‘De palabras sin sentido’

En cada proceso electoral en México sucede lo mismo; sin piedad alguna, nos vemos bombardeados por notas, videos o declaraciones en la cuales existe un término común, ya sea para convencer o para desacreditar. Y hoy, la palabra de moda, es –¡tarán!- ‘populismo’.
Ya sabemos: a los mexicanos nos viene de tradición el soltar alegremente vocablos para abanderar lo que deseamos defender o atacar lo que queremos combatir, sin saber bien de qué se trata aquello que repetimos, y sin darnos cuenta que, con ello, creamos barreras mentales que nos impiden tomar la mejor decisión.
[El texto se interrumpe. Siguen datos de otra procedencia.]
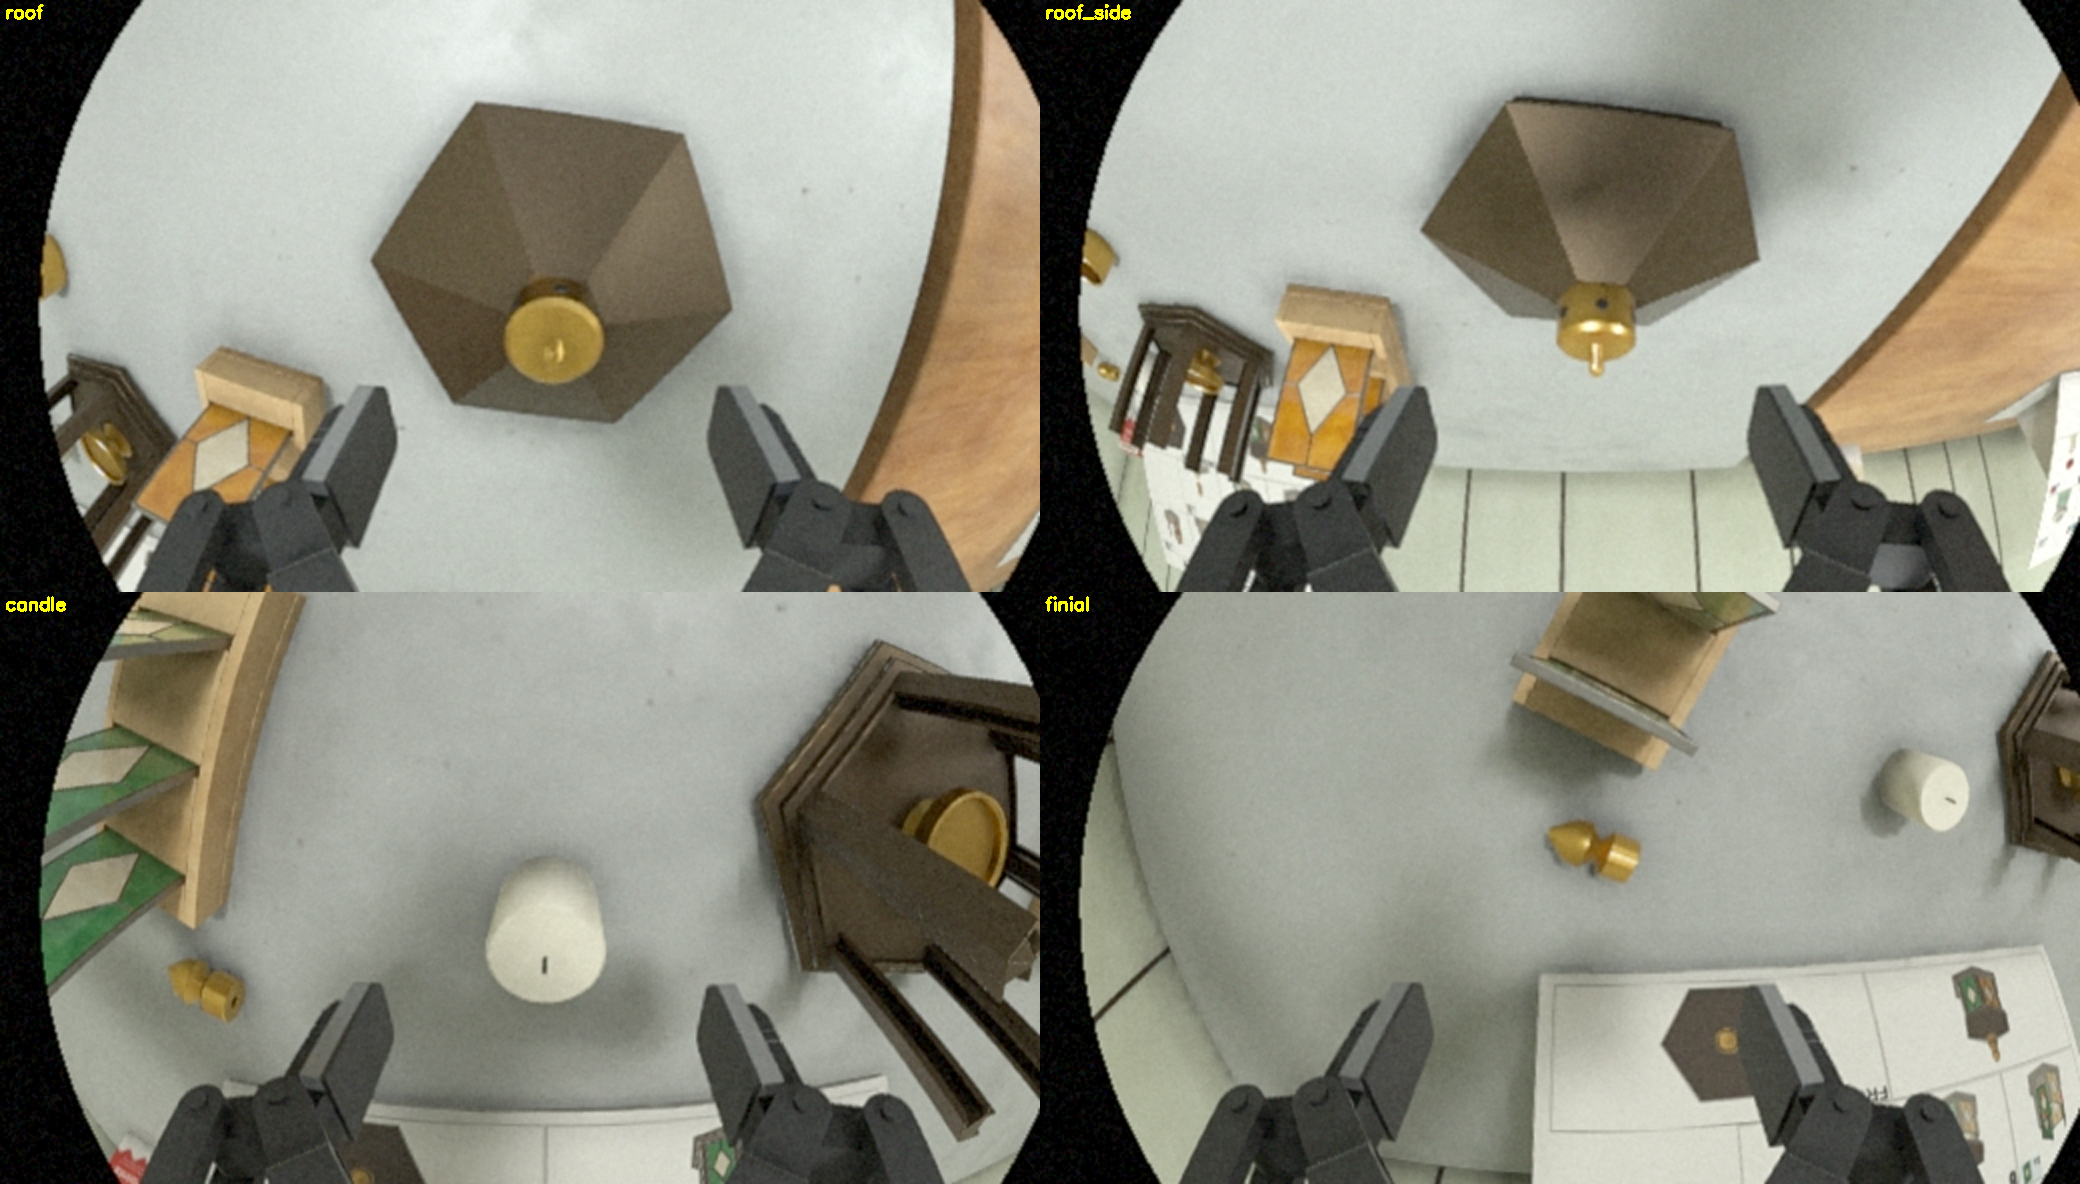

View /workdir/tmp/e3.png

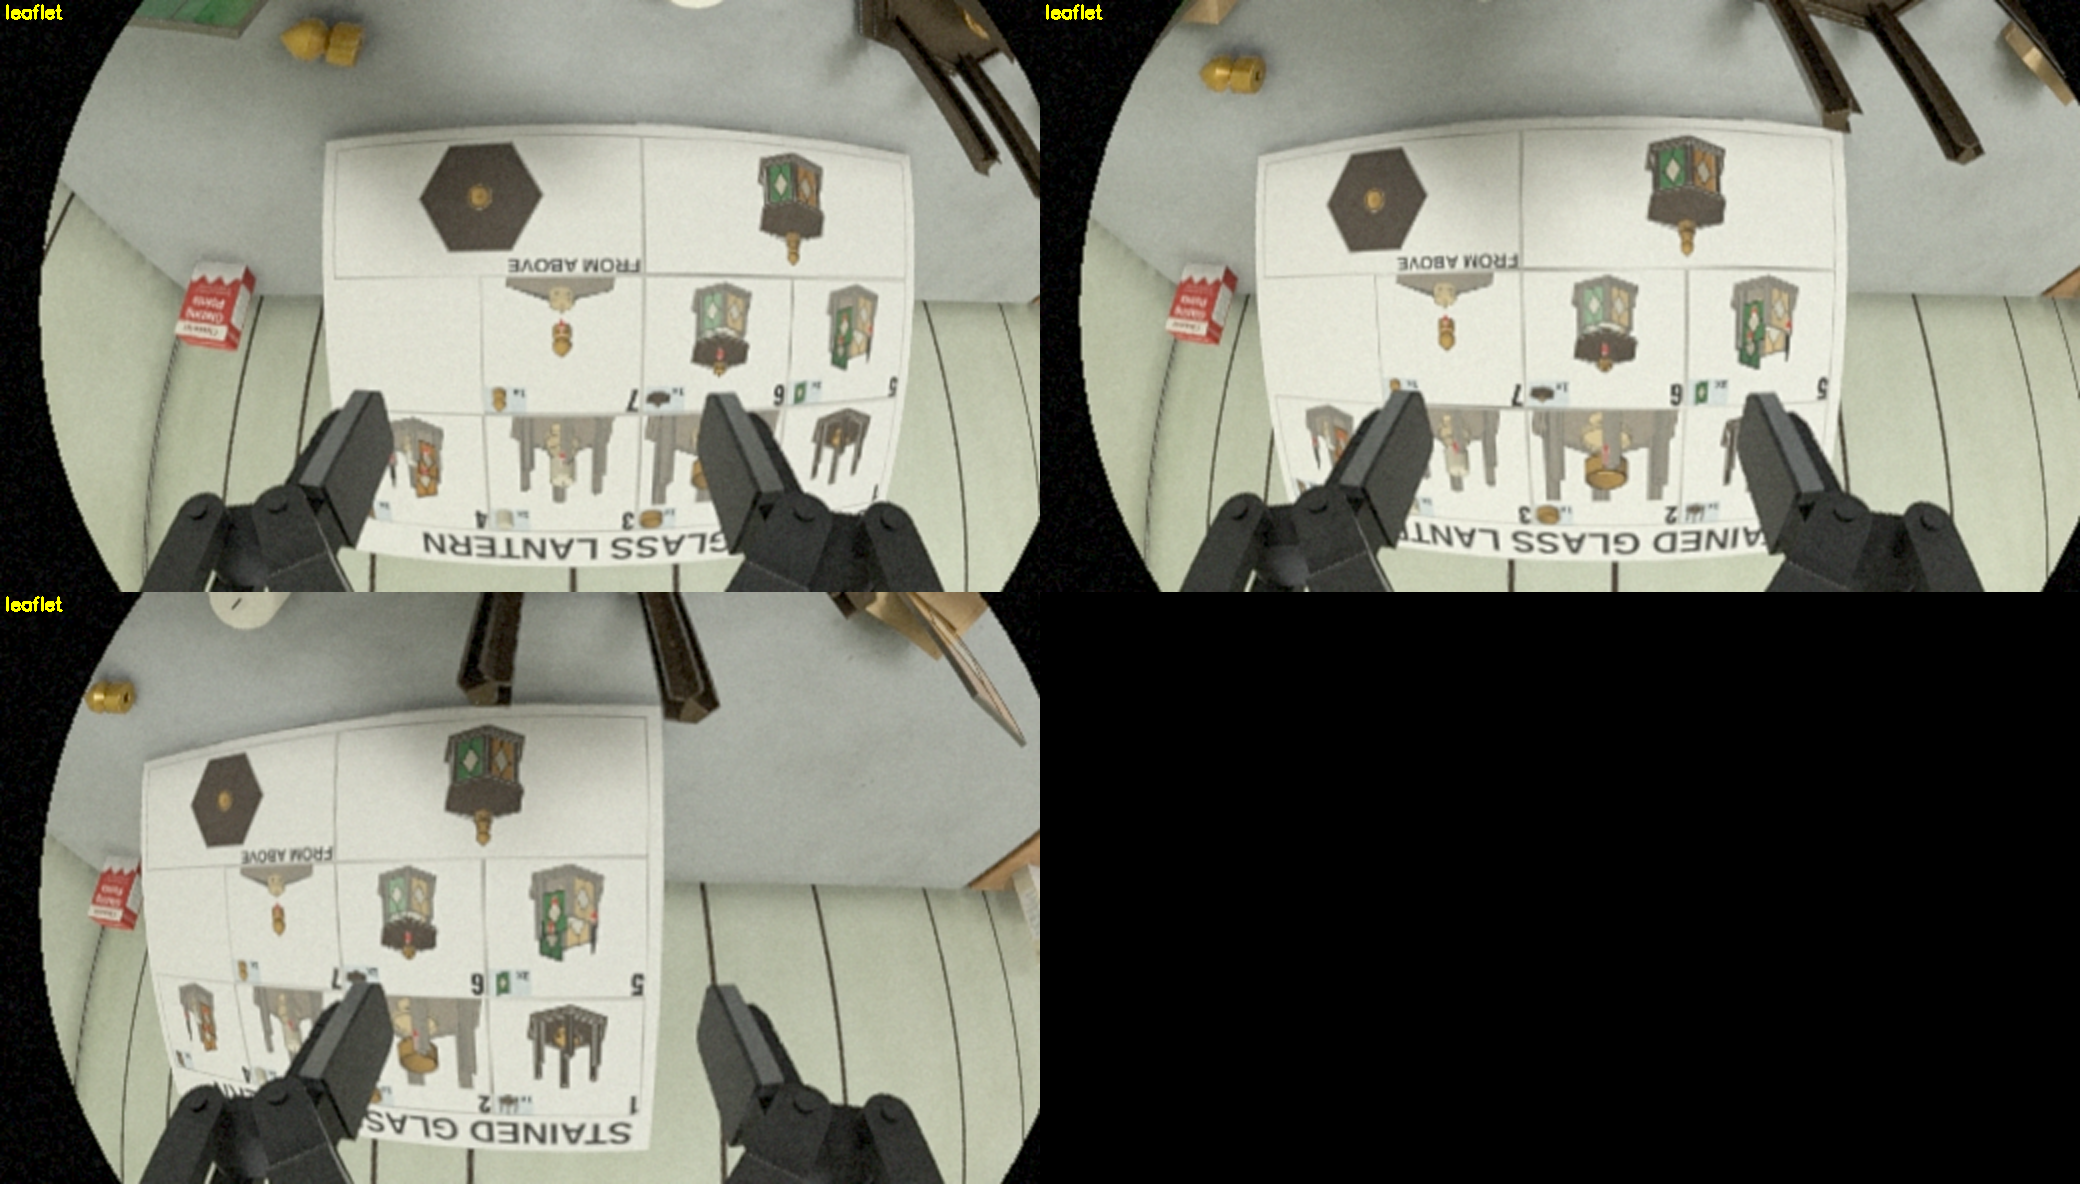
Porque ‘populista’ se le llama ahora a casi cualquier persona que repudie desde la ineficiencia de la clase política, la corrupción, la impunidad o la violencia, hasta la razón de la debacle de un país latinoamericano, cuando en realidad hacerlo es equivalente a meter en la misma canasta cosas que no siempre pertenecen al mismo conjunto, aunque tengan en común la misma causa. Y, lo más preocupante, nos distrae de una problemática en la que estamos inmersos todos –porque todos somos responsables- al perder miserablemente el tiempo señalándonos unos a otros con un término de combate profundamente ideologizado pero muy poco claro. Además, le estamos dando el sartén para que nos dé sartenazos a quien le seguimos permitiendo usar terminología nociva para dividir a un país que comienza a creerse el cuento de que en México existen dos tipos de mexicanos: los populistas y los no populistas; o, lo que es lo mismo, un ‘pueblo’ y un ‘anti-pueblo’. ¿Y luego nos preguntamos porque hemos perdido la habilidad de debatir entre opiniones diferentes?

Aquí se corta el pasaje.